I'm starting to get a bit confused on proper LOP setup, after reading this.
Early on I preferred a longer LOP, and blading my body for any kind of off-hand shooting, whether shotgunning or rifle. Especially where there might be a lot of swinging through a fast moving target. Fastforward to about 10-15 years ago, and a lot of guys start discovering and disseminating that you get far better control over your ARs by collapsing the stock a bit, bringing the buttstock in much more centerline to your torso, with almost no blading of the body. Basically, roughly the same posture as you would action pistol, just holding a different weapon. Which works phenomenally well in reducing the impact of recoil, minimizing point-of-aim shift, and in general just controlling the gun. Especially when running it hard.
The “squared up” stance wasn’t used by the top end shooters from 2001 when I started, mans mostly isn’t now. The “tactical” world did the collapsed stock, butt pad on pec thing. The highest performing rifle shooters in 3-gun/multi-gun “shot as much rifle as they could”, meaning they extended the butt-stock all the way out or close to, and placed their support hand as far forward on the handguard as possible.

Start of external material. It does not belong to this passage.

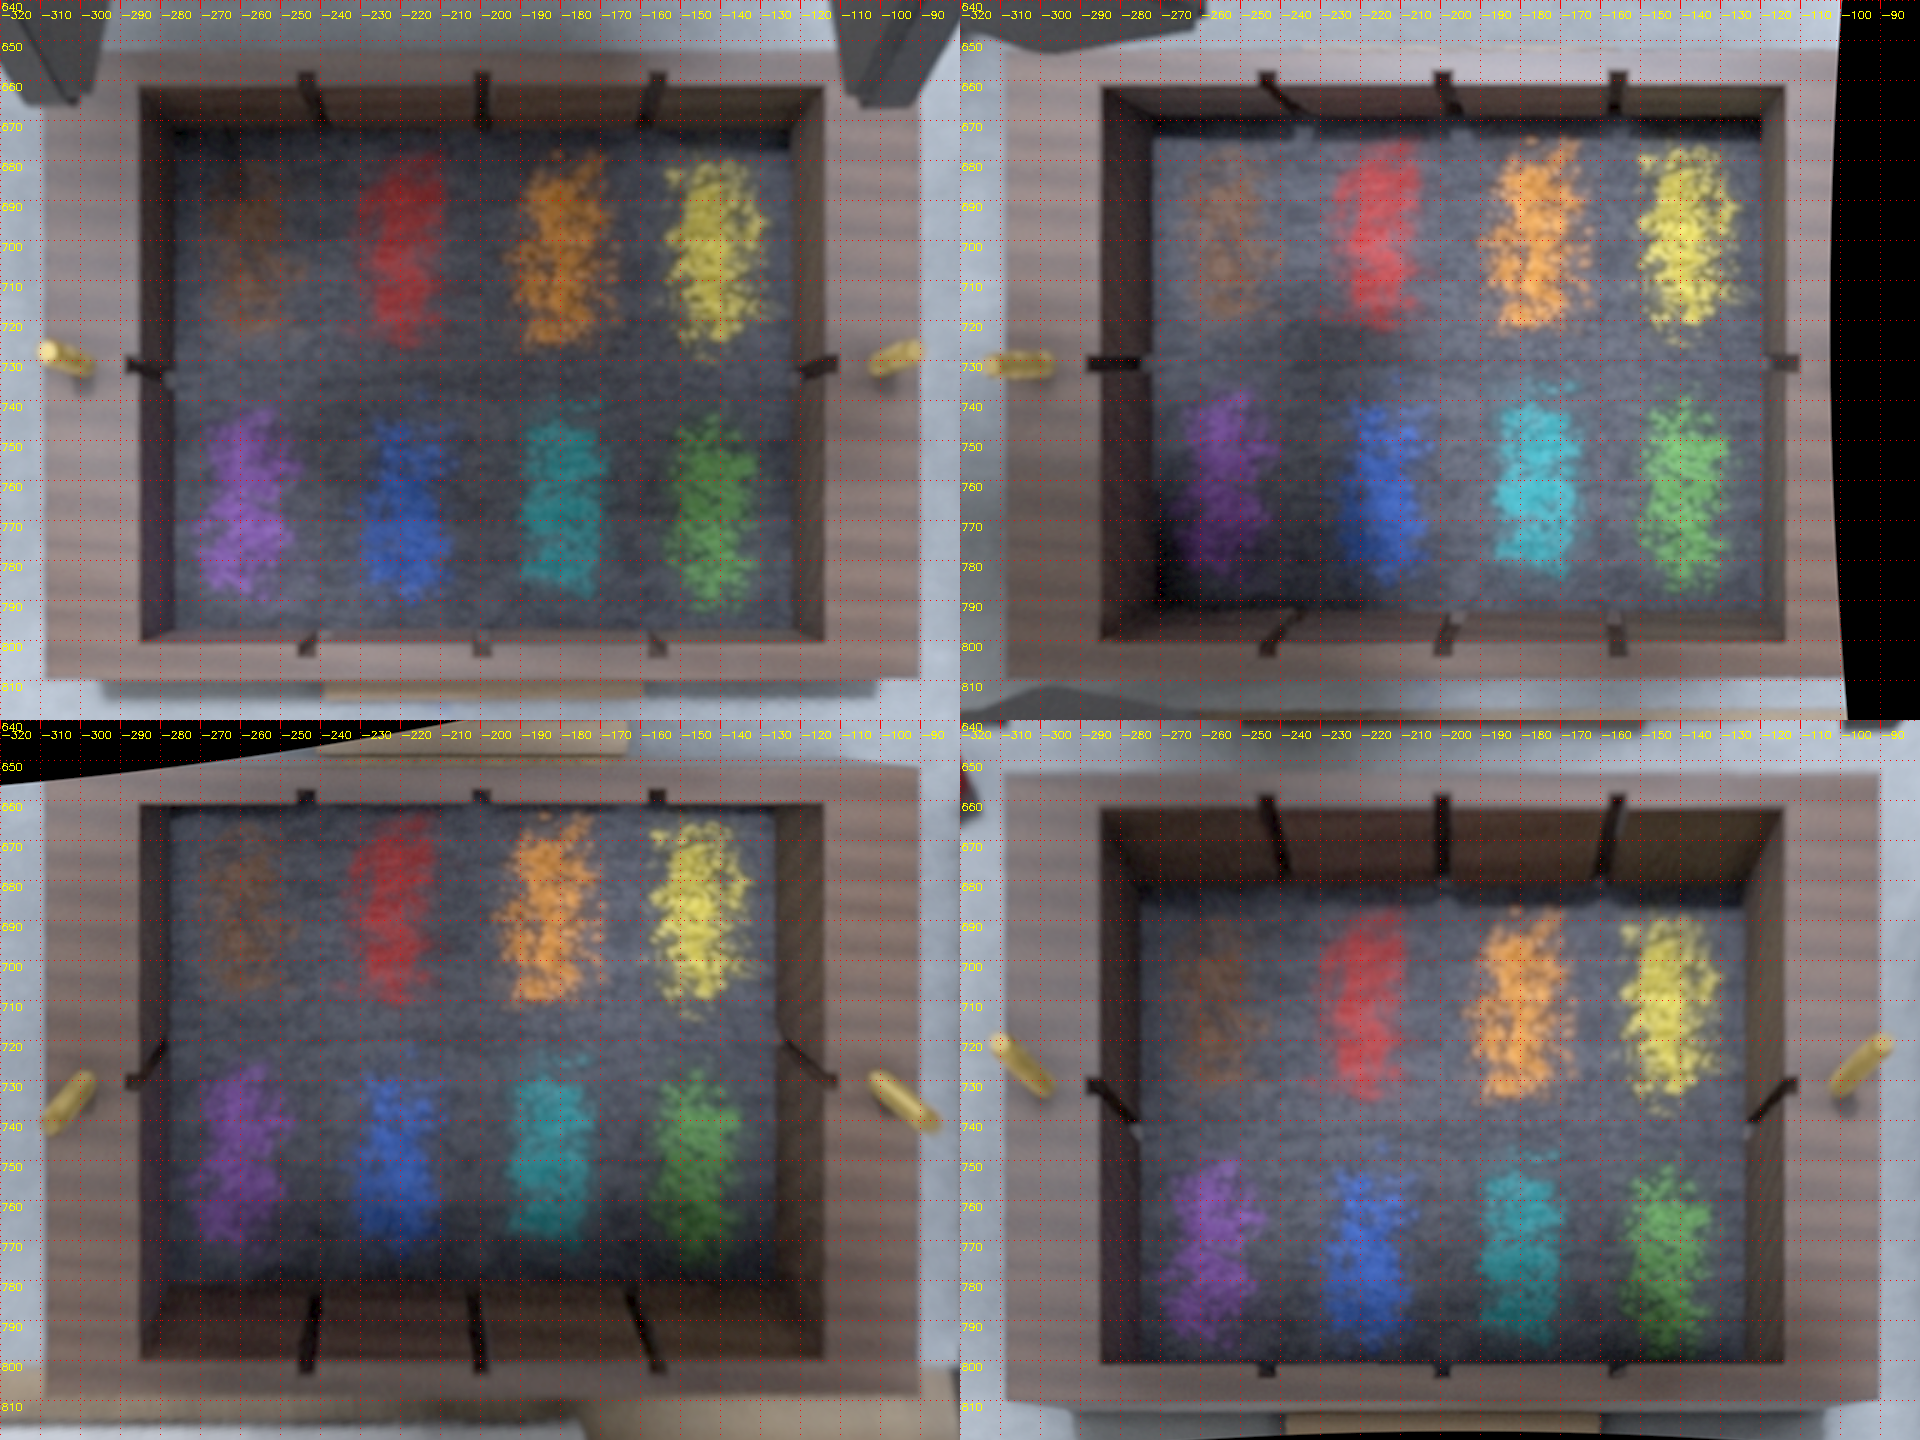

And most recently, I'm seeing PRS shooters are bringing things more centerline too, whether prone or standing, to stay in the scope and on target better. Same stuff.
PRS shooters shoot 90% of shots from a tripod or barricade in an upright body position with 25-40lb rifles that functionally do not move. What they are doing is as nearly specialized as benchrest, and about as applicable to hunting. What happens when a rifle with actual recoil is placed on a persons “centerline” (clavicle) and is fired- especially from prone?
Furthermore, if you actually watch shooters shooting in stages and in practice you see that their shoulders are not square to the target, and they do have an angle relative to the rifle. IIRC it was MDT that did a YouTube video about “squared up” and then in all of their own shooting in the video, they are not squared up. The rifle doesn’t care how your body is angled, it cares that the surface it is recoiling against is perpendicular to the bore-line.
All of which necessitates shorter LOP. For me personally a bit moreso than average on top of that, as I have thick chest and shorter, muscular arms and shoulders. There's just less room for a stock in there, especially when I bring the buttstock more centerline.
Probably because you shouldn’t be putting the butt-stock on your clavicle.
In light of this, could you explain how you see proper stock setup for a field hunting rifle, esp with a Rokstock?
You I believe, like most are visualizing it as the scope stays in place relative to the rifle, and your shoulder and firing grip moves back- that is not what I am saying, nor how it should work. Instead, think- your firing hand stays in place relative to the action and barrel, but your shoulder and head move back
with the scope.
In other words your problem is increasing LOP but not moving the scope back to compensate, therefore you are having to scrunch up to get eye relief- this is exaggerated by trigger reaches being too long on stocks. Don’t do that- move the scope back when you increase LOP. Then your hand and wrist are in much better alignment to press a trigger straight to the rear.
Is there, or should there be, any difference between its LOP and that of an AR, or a PRS gun?
No, see above.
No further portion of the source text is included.